Die SPD als Lieblingszielscheibe
Das Leitmotiv dieses Buchs ist jedoch Michelbachs Loblied auf die Soziale Markwirtschaft. So wollte der Kaufmannsohn schon im Jugendalter in die Fußstapfen seiner Eltern treten und selbst Unternehmer werden. Während sich seine Freunde für Elvis Presley begeisterten, habe er viel lieber Ludwig Erhards berühmtes Werk "Wohlstand für Alle" gelesen. Seine Begeisterung für eine Wirtschaft, die möglichst frei von staatlichen Regulierungen ist, zieht sich bis in die Gegenwart durch. Vor dem Hintergrund der Corona-Pandemie warnte er in einer Bundestagsrede zum Beispiel vor einem "Überbietungswettbewerb für Staatshilfen".
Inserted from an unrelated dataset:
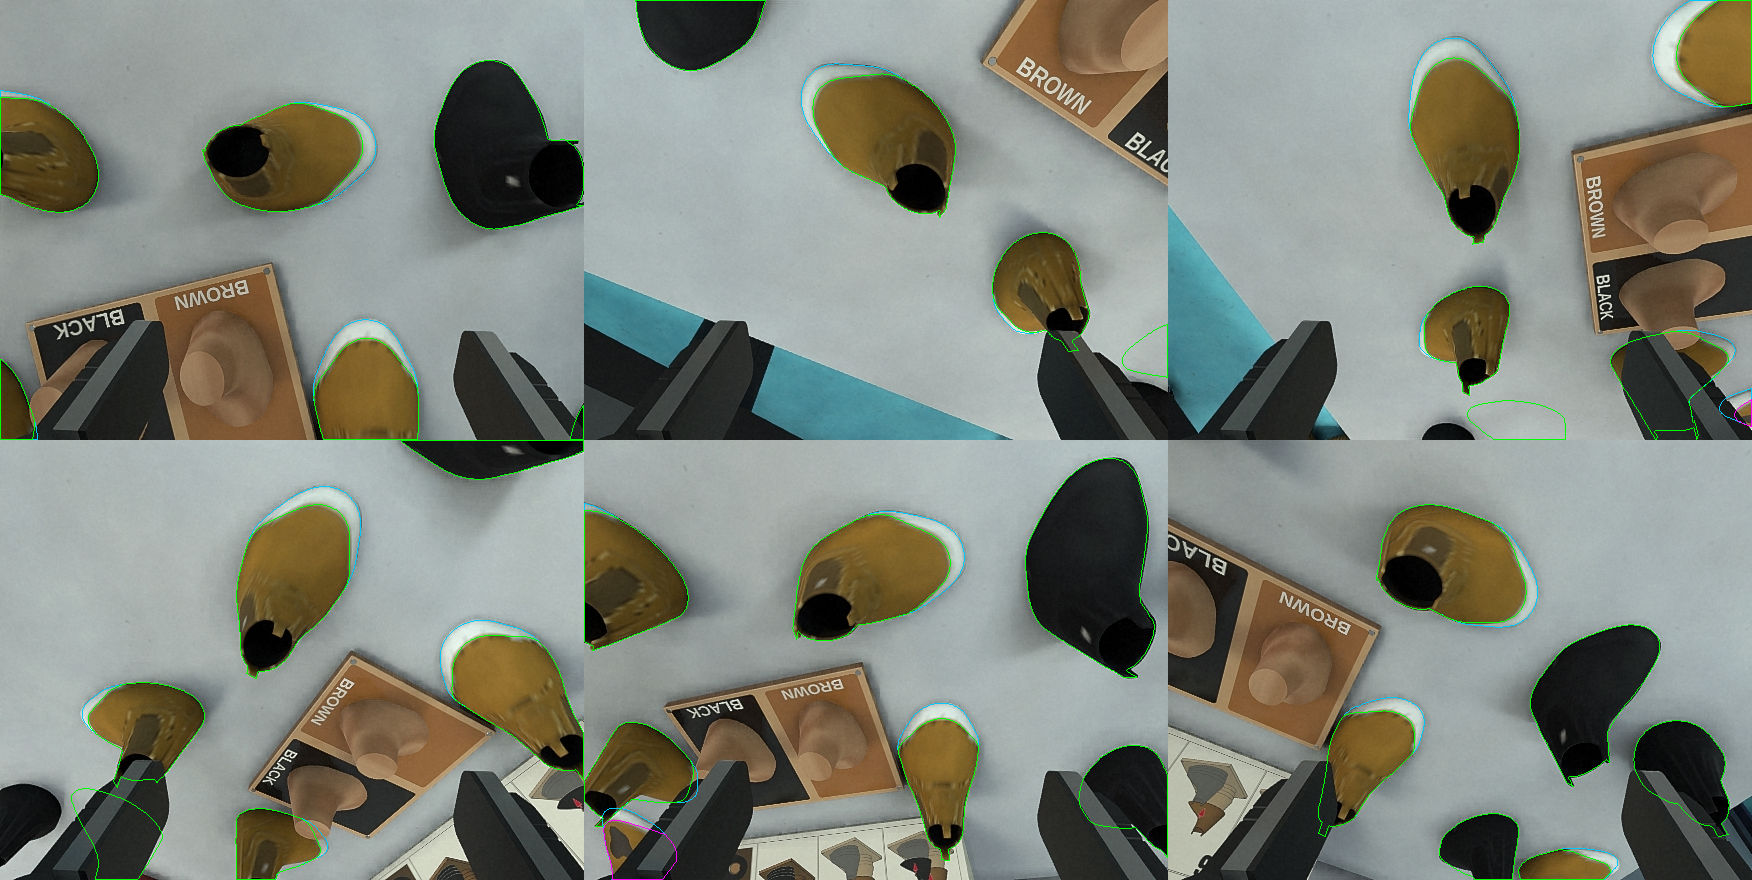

Der ehemalige Vorsitzende der Mittelstands-Union hält in seinem Buch mit Kritik nicht hinterm Berg. Seine Lieblingszielscheibe ist die SPD. Von Willy Brandt bis Olaf Scholz: Michelbach lässt kaum ein gutes Haar an den Sozialdemokraten. Überhaupt ist linke Politik für ihn ein rotes Tuch. Einen Staat, der sich "geradezu kleptomanisch an Einkommen und Gewinnen bedienen will", lehnt er ab. Wenn es ihm um seine tiefsten Überzeugungen geht, macht der ehemalige Abgeordnete auch nicht Halt vor Seitenhieben gegen Leute aus den eigenen Reihen. So war ihm Bundeskanzlerin Angela Merkel letztlich ebenfalls zu links. Sie habe die Strategie verfolgt, die SPD überflüssig zu machen. "Aber von dieser Raubkopie" habe er nichts gehalten, so Michelbach.
Immer für eine Überraschung gut
Nur mit Kritik an der eigenen Person ist der ehemalige Parlamentarier in seinem Buch etwas sparsam. Ob unternehmerische Tätigkeit ("Es ging immer weiter bergauf") oder politische Karriere: Was ihn selbst anbelangt, liest sich "Auf der Suche nach Marktwirtschaft" zuweilen, als wäre alles zu Gold geworden, was der Gemündener in seinem Leben angefasst hat.
Fast schon wohltuend ist da eine Stelle, wenn Michelbach aus einem Bericht der Main-Post zitiert, der auf seine ersten zehn Jahre als Gemündener Bürgermeister zurückblickt. "Bei all seiner Liebe zum kräftigen Austeilen: Dünnhäutig ist Hans Michelbach", schrieb diese Zeitung damals. Zumindest indirekt offenbart uns der 72-Jährigen also auch Schwächen. Weiter heißt es in dem Artikel übrigens: "Hans Michelbach ist immer für eine Überraschung gut." Es bleibt also abzuwarten, was ihm im (Un-)Ruhestand noch einfällt.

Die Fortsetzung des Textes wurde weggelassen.